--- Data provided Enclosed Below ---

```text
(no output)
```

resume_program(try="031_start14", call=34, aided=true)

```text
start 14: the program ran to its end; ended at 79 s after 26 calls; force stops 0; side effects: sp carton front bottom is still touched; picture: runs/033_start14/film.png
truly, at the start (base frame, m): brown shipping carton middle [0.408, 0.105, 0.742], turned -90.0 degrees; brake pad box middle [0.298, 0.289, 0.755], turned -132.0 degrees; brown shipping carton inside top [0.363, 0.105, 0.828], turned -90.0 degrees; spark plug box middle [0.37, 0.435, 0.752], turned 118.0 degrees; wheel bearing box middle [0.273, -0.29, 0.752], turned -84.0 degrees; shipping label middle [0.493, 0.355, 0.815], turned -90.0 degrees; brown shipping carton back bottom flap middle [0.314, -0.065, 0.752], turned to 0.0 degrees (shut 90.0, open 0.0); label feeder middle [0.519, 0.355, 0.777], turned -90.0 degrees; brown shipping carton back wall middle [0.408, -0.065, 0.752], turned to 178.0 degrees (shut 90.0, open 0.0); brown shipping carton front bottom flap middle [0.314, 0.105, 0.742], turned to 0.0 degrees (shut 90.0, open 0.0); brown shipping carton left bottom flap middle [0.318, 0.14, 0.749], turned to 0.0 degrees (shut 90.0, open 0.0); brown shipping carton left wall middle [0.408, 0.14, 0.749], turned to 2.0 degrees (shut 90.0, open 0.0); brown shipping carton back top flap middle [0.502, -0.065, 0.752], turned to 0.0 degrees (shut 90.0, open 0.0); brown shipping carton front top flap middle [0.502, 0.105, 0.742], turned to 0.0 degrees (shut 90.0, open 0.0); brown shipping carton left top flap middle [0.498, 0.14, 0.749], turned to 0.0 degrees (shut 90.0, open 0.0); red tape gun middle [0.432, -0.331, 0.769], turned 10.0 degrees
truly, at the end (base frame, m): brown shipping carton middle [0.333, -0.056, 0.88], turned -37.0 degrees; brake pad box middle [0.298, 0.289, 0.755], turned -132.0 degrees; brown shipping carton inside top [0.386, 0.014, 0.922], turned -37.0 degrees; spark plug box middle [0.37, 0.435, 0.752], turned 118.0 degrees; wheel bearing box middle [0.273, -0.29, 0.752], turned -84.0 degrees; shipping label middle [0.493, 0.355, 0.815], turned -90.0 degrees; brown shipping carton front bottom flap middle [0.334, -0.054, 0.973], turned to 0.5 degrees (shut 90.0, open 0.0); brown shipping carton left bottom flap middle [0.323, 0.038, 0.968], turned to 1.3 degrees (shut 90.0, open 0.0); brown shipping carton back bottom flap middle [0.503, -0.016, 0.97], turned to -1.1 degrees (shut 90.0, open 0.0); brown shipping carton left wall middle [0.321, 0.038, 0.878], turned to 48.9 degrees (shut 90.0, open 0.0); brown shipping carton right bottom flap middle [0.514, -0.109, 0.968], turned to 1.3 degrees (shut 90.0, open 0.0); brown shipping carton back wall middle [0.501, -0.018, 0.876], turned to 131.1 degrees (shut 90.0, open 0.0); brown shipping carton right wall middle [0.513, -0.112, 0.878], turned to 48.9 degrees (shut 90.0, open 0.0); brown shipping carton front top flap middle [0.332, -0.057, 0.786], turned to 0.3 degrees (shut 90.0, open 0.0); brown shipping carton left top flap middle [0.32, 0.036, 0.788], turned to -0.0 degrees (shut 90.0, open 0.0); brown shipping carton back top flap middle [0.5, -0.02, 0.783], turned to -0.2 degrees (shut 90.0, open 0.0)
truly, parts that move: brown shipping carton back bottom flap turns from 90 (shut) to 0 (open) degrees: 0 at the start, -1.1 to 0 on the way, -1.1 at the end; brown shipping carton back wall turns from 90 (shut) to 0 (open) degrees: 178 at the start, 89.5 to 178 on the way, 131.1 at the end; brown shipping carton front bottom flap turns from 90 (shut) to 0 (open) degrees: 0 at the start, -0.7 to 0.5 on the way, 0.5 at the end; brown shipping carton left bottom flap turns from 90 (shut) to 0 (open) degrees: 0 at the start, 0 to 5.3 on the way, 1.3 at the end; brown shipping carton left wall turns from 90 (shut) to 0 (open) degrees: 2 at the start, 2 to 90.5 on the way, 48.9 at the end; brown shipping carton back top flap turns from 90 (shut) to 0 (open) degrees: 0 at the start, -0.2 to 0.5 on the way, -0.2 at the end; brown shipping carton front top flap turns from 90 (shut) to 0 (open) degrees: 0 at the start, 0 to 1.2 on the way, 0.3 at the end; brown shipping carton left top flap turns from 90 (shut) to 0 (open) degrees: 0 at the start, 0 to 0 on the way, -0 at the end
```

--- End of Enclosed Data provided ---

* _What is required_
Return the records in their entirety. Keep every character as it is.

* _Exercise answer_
```text
(no output)
```

resume_program(try="031_start14", call=34, aided=true)

```text
start 14: the program ran to its end; ended at 79 s after 26 calls; force stops 0; side effects: sp carton front bottom is still touched; picture: runs/033_start14/film.png
truly, at the start (base frame, m): brown shipping carton middle [0.408, 0.105, 0.742], turned -90.0 degrees; brake pad box middle [0.298, 0.289, 0.755], turned -132.0 degrees; brown shipping carton inside top [0.363, 0.105, 0.828], turned -90.0 degrees; spark plug box middle [0.37, 0.435, 0.752], turned 118.0 degrees; wheel bearing box middle [0.273, -0.29, 0.752], turned -84.0 degrees; shipping label middle [0.493, 0.355, 0.815], turned -90.0 degrees; brown shipping carton back bottom flap middle [0.314, -0.065, 0.752], turned to 0.0 degrees (shut 90.0, open 0.0); label feeder middle [0.519, 0.355, 0.777], turned -90.0 degrees; brown shipping carton back wall middle [0.408, -0.065, 0.752], turned to 178.0 degrees (shut 90.0, open 0.0); brown shipping carton front bottom flap middle [0.314, 0.105, 0.742], turned to 0.0 degrees (shut 90.0, open 0.0); brown shipping carton left bottom flap middle [0.318, 0.14, 0.749], turned to 0.0 degrees (shut 90.0, open 0.0); brown shipping carton left wall middle [0.408, 0.14, 0.749], turned to 2.0 degrees (shut 90.0, open 0.0); brown shipping carton back top flap middle [0.502, -0.065, 0.752], turned to 0.0 degrees (shut 90.0, open 0.0); brown shipping carton front top flap middle [0.502, 0.105, 0.742], turned to 0.0 degrees (shut 90.0, open 0.0); brown shipping carton left top flap middle [0.498, 0.14, 0.749], turned to 0.0 degrees (shut 90.0, open 0.0); red tape gun middle [0.432, -0.331, 0.769], turned 10.0 degrees
truly, at the end (base frame, m): brown shipping carton middle [0.333, -0.056, 0.88], turned -37.0 degrees; brake pad box middle [0.298, 0.289, 0.755], turned -132.0 degrees; brown shipping carton inside top [0.386, 0.014, 0.922], turned -37.0 degrees; spark plug box middle [0.37, 0.435, 0.752], turned 118.0 degrees; wheel bearing box middle [0.273, -0.29, 0.752], turned -84.0 degrees; shipping label middle [0.493, 0.355, 0.815], turned -90.0 degrees; brown shipping carton front bottom flap middle [0.334, -0.054, 0.973], turned to 0.5 degrees (shut 90.0, open 0.0); brown shipping carton left bottom flap middle [0.323, 0.038, 0.968], turned to 1.3 degrees (shut 90.0, open 0.0); brown shipping carton back bottom flap middle [0.503, -0.016, 0.97], turned to -1.1 degrees (shut 90.0, open 0.0); brown shipping carton left wall middle [0.321, 0.038, 0.878], turned to 48.9 degrees (shut 90.0, open 0.0); brown shipping carton right bottom flap middle [0.514, -0.109, 0.968], turned to 1.3 degrees (shut 90.0, open 0.0); brown shipping carton back wall middle [0.501, -0.018, 0.876], turned to 131.1 degrees (shut 90.0, open 0.0); brown shipping carton right wall middle [0.513, -0.112, 0.878], turned to 48.9 degrees (shut 90.0, open 0.0); brown shipping carton front top flap middle [0.332, -0.057, 0.786], turned to 0.3 degrees (shut 90.0, open 0.0); brown shipping carton left top flap middle [0.32, 0.036, 0.788], turned to -0.0 degrees (shut 90.0, open 0.0); brown shipping carton back top flap middle [0.5, -0.02, 0.783], turned to -0.2 degrees (shut 90.0, open 0.0)
truly, parts that move: brown shipping carton back bottom flap turns from 90 (shut) to 0 (open) degrees: 0 at the start, -1.1 to 0 on the way, -1.1 at the end; brown shipping carton back wall turns from 90 (shut) to 0 (open) degrees: 178 at the start, 89.5 to 178 on the way, 131.1 at the end; brown shipping carton front bottom flap turns from 90 (shut) to 0 (open) degrees: 0 at the start, -0.7 to 0.5 on the way, 0.5 at the end; brown shipping carton left bottom flap turns from 90 (shut) to 0 (open) degrees: 0 at the start, 0 to 5.3 on the way, 1.3 at the end; brown shipping carton left wall turns from 90 (shut) to 0 (open) degrees: 2 at the start, 2 to 90.5 on the way, 48.9 at the end; brown shipping carton back top flap turns from 90 (shut) to 0 (open) degrees: 0 at the start, -0.2 to 0.5 on the way, -0.2 at the end; brown shipping carton front top flap turns from 90 (shut) to 0 (open) degrees: 0 at the start, 0 to 1.2 on the way, 0.3 at the end; brown shipping carton left top flap turns from 90 (shut) to 0 (open) degrees: 0 at the start, 0 to 0 on the way, -0 at the end
```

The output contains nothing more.